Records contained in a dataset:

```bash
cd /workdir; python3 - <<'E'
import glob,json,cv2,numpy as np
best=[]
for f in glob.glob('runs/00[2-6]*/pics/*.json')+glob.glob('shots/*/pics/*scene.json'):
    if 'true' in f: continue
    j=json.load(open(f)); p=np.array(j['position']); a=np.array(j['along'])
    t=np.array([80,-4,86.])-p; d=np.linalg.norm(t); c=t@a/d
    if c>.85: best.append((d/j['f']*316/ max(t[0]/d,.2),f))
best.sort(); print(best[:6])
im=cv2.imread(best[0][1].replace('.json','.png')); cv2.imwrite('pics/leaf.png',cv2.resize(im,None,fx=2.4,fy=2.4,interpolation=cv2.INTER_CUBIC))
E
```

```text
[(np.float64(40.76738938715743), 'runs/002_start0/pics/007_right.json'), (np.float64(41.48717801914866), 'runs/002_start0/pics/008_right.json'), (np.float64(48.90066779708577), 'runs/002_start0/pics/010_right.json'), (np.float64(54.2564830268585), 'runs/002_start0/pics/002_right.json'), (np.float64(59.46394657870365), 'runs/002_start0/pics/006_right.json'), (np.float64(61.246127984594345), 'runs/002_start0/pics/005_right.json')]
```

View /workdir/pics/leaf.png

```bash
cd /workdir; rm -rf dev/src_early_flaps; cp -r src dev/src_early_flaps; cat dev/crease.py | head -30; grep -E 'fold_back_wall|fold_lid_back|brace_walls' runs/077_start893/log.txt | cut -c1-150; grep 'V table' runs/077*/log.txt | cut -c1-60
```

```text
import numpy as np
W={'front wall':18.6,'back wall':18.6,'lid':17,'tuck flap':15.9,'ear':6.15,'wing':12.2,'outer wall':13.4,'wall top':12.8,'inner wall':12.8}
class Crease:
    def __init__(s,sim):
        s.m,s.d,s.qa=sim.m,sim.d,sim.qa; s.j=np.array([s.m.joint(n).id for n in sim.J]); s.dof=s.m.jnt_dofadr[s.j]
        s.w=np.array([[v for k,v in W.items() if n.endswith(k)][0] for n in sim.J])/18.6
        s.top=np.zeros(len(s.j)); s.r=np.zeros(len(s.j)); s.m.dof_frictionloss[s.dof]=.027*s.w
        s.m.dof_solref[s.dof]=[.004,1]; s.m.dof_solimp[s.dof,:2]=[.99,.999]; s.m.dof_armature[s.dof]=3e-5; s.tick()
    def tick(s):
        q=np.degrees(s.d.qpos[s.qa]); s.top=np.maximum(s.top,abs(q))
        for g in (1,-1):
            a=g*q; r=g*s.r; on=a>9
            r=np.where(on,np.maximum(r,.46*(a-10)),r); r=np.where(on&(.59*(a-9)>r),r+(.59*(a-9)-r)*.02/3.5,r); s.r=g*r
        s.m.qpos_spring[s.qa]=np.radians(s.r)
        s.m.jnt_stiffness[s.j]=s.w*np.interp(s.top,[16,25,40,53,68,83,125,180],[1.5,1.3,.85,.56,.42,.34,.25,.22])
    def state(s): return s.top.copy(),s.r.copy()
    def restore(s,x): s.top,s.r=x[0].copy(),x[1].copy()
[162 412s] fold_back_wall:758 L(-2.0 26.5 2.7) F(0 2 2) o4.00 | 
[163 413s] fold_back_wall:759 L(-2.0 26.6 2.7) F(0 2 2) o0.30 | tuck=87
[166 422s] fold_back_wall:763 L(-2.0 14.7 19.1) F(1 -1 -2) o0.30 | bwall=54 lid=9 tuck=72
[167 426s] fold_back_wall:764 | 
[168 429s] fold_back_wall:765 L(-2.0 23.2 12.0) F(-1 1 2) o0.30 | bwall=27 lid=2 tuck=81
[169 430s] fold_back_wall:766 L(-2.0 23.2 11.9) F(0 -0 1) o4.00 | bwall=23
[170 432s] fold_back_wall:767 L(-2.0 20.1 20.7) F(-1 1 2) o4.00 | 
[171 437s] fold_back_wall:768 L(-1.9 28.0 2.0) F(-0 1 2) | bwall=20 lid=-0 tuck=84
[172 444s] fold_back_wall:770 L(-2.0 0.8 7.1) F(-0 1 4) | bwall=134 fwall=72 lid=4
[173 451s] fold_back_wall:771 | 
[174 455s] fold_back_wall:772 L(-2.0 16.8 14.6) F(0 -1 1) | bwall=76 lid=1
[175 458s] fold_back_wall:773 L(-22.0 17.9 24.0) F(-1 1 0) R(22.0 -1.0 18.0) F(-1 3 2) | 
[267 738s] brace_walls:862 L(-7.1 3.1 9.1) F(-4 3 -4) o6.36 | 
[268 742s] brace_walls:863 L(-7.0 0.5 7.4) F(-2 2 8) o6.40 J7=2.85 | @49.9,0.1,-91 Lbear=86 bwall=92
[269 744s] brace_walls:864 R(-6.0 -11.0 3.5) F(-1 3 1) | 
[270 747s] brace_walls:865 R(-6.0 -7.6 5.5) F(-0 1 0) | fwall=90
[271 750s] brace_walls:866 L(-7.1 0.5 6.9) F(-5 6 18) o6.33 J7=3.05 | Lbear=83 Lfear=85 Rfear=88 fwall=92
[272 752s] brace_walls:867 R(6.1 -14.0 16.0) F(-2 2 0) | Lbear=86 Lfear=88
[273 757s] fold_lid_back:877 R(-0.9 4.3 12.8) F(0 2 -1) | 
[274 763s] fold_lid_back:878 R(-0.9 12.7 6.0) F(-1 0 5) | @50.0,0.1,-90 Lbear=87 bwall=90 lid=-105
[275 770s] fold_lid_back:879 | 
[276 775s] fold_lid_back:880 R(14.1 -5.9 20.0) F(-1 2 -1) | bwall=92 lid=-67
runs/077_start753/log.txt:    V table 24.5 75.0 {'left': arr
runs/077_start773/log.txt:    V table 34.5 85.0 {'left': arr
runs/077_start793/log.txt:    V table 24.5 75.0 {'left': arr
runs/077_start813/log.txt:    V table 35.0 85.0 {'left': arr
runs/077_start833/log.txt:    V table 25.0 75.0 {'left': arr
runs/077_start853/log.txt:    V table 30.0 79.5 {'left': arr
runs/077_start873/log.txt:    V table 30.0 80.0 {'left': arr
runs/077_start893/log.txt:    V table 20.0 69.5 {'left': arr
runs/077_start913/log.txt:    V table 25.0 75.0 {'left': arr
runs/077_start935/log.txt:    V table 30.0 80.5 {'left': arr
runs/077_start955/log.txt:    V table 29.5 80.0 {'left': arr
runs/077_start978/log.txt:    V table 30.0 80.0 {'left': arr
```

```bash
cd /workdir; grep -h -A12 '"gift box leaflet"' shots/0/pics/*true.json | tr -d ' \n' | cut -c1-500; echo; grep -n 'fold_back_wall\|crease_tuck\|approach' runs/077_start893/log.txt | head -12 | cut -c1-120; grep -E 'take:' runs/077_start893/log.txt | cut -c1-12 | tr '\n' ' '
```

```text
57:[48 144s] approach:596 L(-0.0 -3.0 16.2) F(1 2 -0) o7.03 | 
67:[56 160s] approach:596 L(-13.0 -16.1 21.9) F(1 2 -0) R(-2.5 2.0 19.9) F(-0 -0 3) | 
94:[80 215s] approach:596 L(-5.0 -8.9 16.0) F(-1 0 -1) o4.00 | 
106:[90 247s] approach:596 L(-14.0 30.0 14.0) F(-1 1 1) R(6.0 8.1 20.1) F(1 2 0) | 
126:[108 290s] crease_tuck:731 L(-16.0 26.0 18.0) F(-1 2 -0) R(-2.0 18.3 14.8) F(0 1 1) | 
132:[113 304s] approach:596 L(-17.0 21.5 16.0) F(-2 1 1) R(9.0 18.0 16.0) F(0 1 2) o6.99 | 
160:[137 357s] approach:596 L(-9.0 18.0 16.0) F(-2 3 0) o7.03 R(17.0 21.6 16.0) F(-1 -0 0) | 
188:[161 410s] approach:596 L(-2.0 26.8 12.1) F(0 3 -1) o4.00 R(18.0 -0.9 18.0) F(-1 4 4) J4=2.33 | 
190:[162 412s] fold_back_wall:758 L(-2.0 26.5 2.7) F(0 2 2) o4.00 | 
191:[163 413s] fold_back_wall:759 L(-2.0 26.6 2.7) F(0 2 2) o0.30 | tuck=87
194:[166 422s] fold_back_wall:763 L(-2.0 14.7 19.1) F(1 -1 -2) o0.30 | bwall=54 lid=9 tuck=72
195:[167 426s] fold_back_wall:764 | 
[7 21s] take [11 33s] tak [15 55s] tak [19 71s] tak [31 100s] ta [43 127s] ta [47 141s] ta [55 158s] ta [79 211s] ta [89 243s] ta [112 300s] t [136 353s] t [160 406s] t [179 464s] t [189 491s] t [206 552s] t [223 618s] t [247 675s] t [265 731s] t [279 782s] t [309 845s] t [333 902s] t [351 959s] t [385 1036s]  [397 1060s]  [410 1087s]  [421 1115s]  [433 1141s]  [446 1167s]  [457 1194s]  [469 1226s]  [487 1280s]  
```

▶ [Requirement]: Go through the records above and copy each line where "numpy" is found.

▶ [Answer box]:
import glob,json,cv2,numpy as np
import numpy as np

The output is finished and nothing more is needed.